Il avait si peu vu de Paris, le métro certes , un tohu-bohu incessant , il était tard le soir de son arrivée, il aurait  tout de même prit le temps de chaparder un peu du spleen de la capitale , il n'aurait pas entendu le moindre papotage , on ne papotait pas sur le macadam fourbu des grouillantes avenues ?
Il ressentait une sensation étrange, était-il vraiment observé comme il lui semblait ??
Depuis son arrivée dans la capitale il le vivait ainsi, était-ce sa gestuelle empruntée, son allure hésitante, ses curiosités fréquentes qui le plombaient de la sorte ?? Il en tirait de bien mauvaises conséquences !!
Il était une victime provinciale , une de plus , pourtant les dames élégantes de l’avenue ou celles plus furtives qui couraient les petites ruelles avaient mieux à faire , était-il seulement vu ?!
Tout compte fait il n’y attachait que peu d’importance , il appréciait le chemin parcouru depuis l'enfance se souvenait de la bonne éducation , de l'affection sans faille qui lui furent prodiguées  un père absent il est vrai mais des grands-mères tellement aimantes, une mère attentive à l’esprit vif et affûté, une jolie frangine de dix  ans sa cadette , groupie peut-être , et tellement de dentelles et de broderies , de gourmandises et de rires d'amusements et de stupéfactions !!
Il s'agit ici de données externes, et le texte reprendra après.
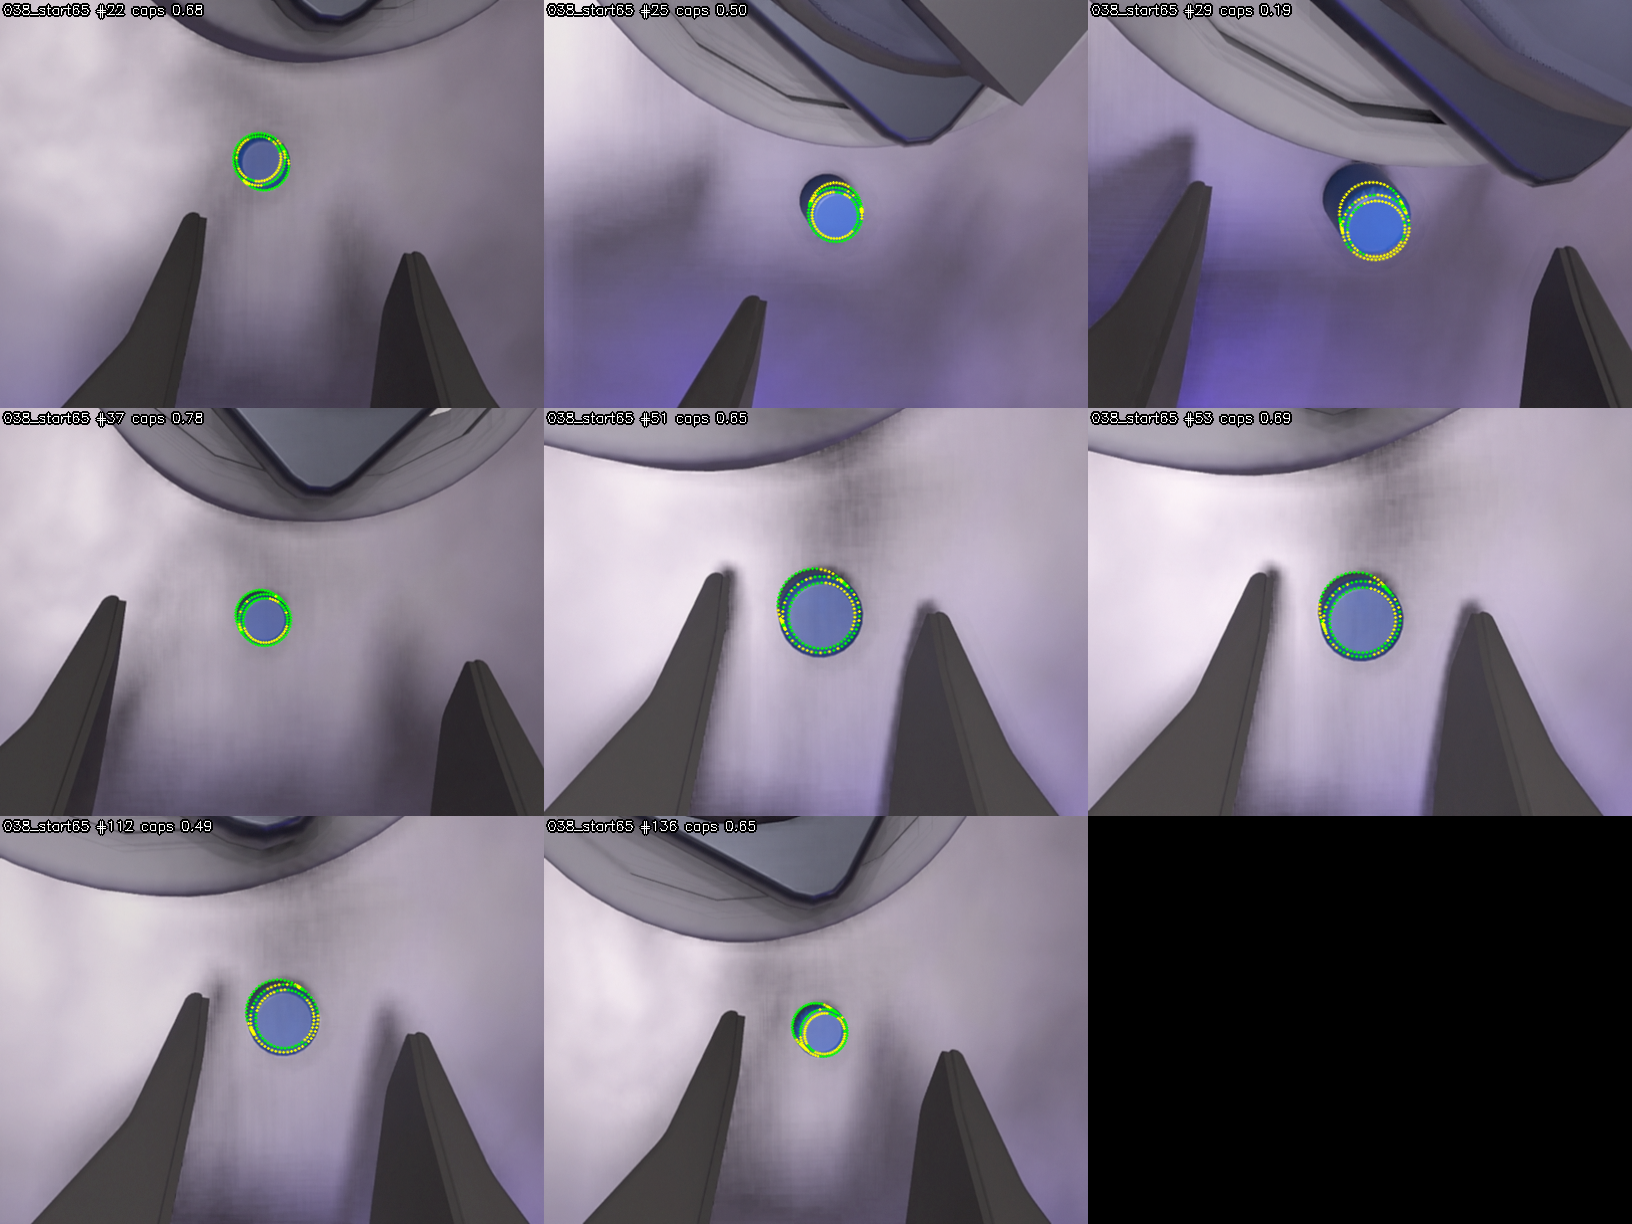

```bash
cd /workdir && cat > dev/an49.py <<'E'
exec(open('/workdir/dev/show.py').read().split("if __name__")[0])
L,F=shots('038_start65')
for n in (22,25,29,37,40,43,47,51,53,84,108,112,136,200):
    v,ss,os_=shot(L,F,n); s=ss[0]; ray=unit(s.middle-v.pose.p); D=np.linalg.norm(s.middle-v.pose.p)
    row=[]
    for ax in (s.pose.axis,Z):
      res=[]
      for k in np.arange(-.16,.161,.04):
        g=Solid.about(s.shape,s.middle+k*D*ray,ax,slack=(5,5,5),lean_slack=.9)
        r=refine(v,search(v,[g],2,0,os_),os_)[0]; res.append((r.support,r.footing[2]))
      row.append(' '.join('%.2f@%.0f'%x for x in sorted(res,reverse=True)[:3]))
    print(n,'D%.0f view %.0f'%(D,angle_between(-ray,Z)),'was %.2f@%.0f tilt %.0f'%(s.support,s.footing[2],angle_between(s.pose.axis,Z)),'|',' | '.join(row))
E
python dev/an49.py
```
L’aéroport du Bourget brassait ses carlingues en tout sens, on s’agitait dans les cockpits, les conventions  et les protocoles laissaient à voir et à entendre des bruits étonnants , d'inédites chorégraphies .
Seuls les techniciens vissés sur l’immense tarmac pourraient décrypter ...
Ils s’étaient regroupés, une quinzaine peut-être, désormais mêlés aux passagers aguerris de ce vol commercial, l’ambiance était détendue.
Une navette s’approcha, deux autres suivirent , puis ils présentèrent leurs passeports et ordres de mission, des employés régissaient l’importante ondulation produite , ils venaient tout juste d’être reconnus en leur qualité nouvelle de « persona grata » !!
Ils montèrent dans les navettes, plus loin le corps de l’avion DC8 qui les attendait leur parut élégant.
De charmantes hôtesses les attendaient au pied de la passerelle, ils montèrent les marches suivant en cela leurs souriantes invitations.
Leur cœur battait un peu chamade, il furent aussitôt rassurés , ils se calèrent dans le moelleux de leurs fauteuils réservés.
A peine venaient-ils de s’installer, tout juste quelques instants , quand le commandant de bord se présenta .
Il leur souhaita la bienvenue, les hôtesses tout sourire récitèrent un court protocole, André se blotti contre le hublot, l’avion s’ébranla bruyamment prit toute sa vitesse et la carlingue en bout de piste leva du nez.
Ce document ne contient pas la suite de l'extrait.